TOM TANCREDO, FMR. CONGRESSMAN:  Why not?  Why shouldn‘t he do it?  If he observes it that way, if that‘s what he thinks, why should he not say it any time he gets the opportunity?  And by the way, I have the feeling that the president is not going to ask Dick Cheney to come in and talk to him about this or anything else. 

SCHULTZ:  Congressman, I really do—hold on. 

(CROSS TALK)  

SCHULTZ:  Tom, come on.  I think that if Dick Cheney wanted to get President Obama‘s attention, he could easily do it.  What is the purpose of playing this out in the public and telling the world that we‘re weak now?  What‘s the upside?
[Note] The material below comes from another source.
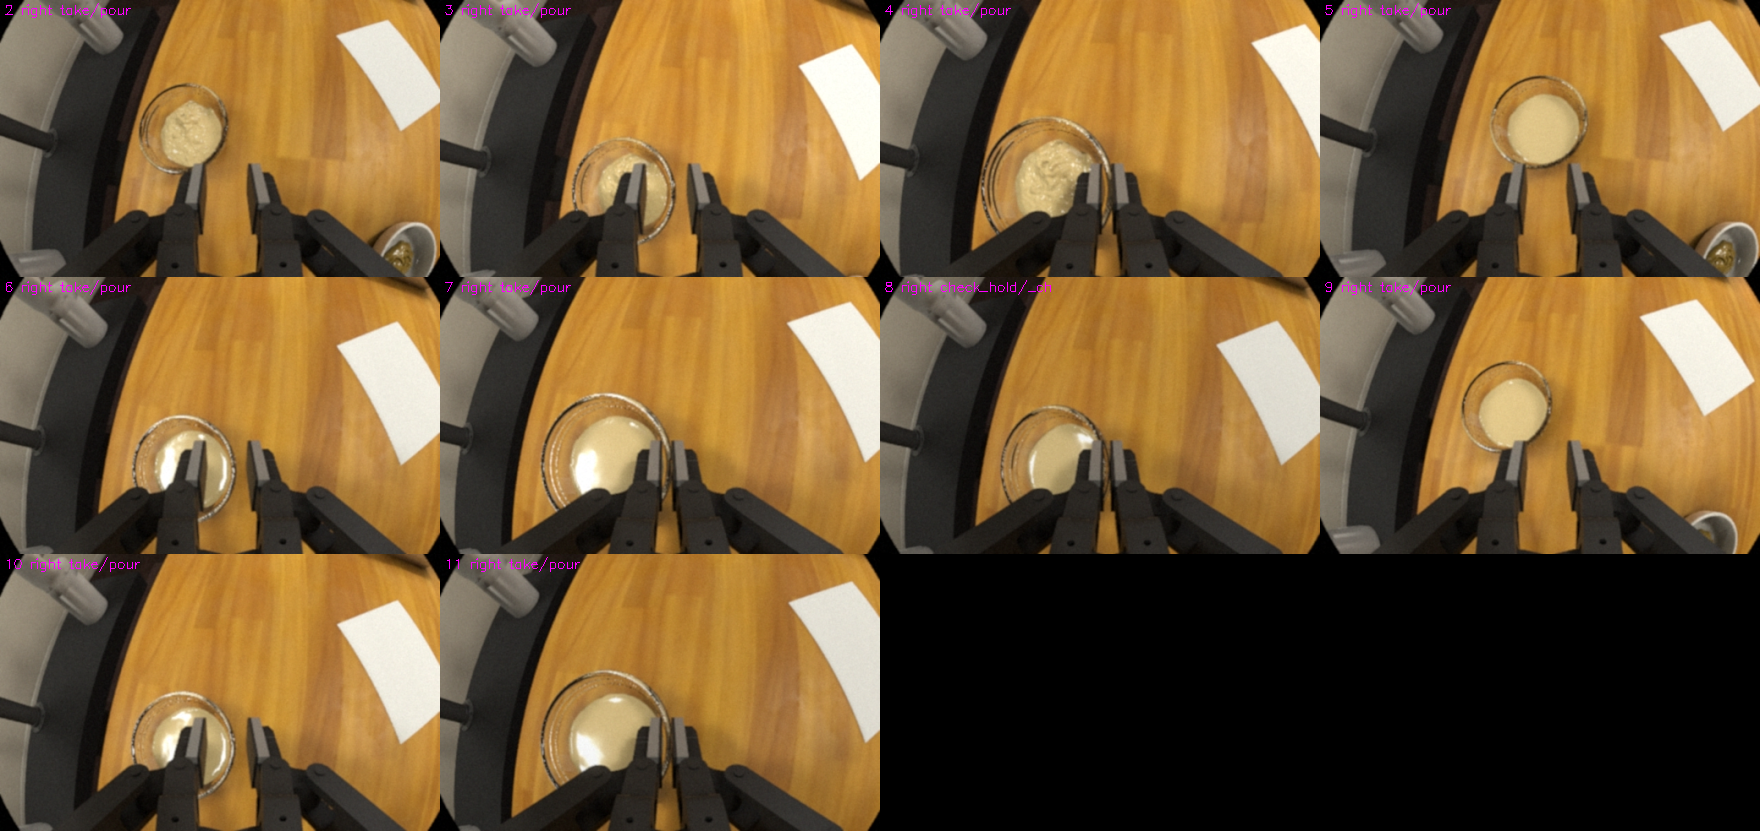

TANCREDO:  Even before this issue came up in the way it has, Cheney asked for those documents to be released.  This was sometime back in March.  This whole thing hadn‘t even played out in the public.  He was asking that the documents be released that showed that, in fact, some of these tactics that were used paid off, in terms of getting information that eventually led to some—the possibility, anyway, that—

SCHULTZ:  Let me be very clear.  Congressman, you think that Dick Cheney should continue on saying what he‘s saying?  Is that what I‘m hearing? 

TANCREDO:  Well, sure, why not.  It gives you grist.  You can get on your own psycho talk about some of the things that you said about him just a bit ago. 

SCHULTZ:  You know, this is a guy that did shoot a guy in the face and didn‘t apologize for it.  We‘ll come back to you, Tom. 

TANCREDO:  Why do you want him to stop? 

SCHULTZ:  Because I think it hurts the country.   I think it hurts the morale of the country.  I think he‘s a big divider.  I also don‘t think it‘s good to go out and tell the enemies of this country—and we have them—that hey, we‘re weak.  That would maybe gin up the motivation on their part to want to take this further. 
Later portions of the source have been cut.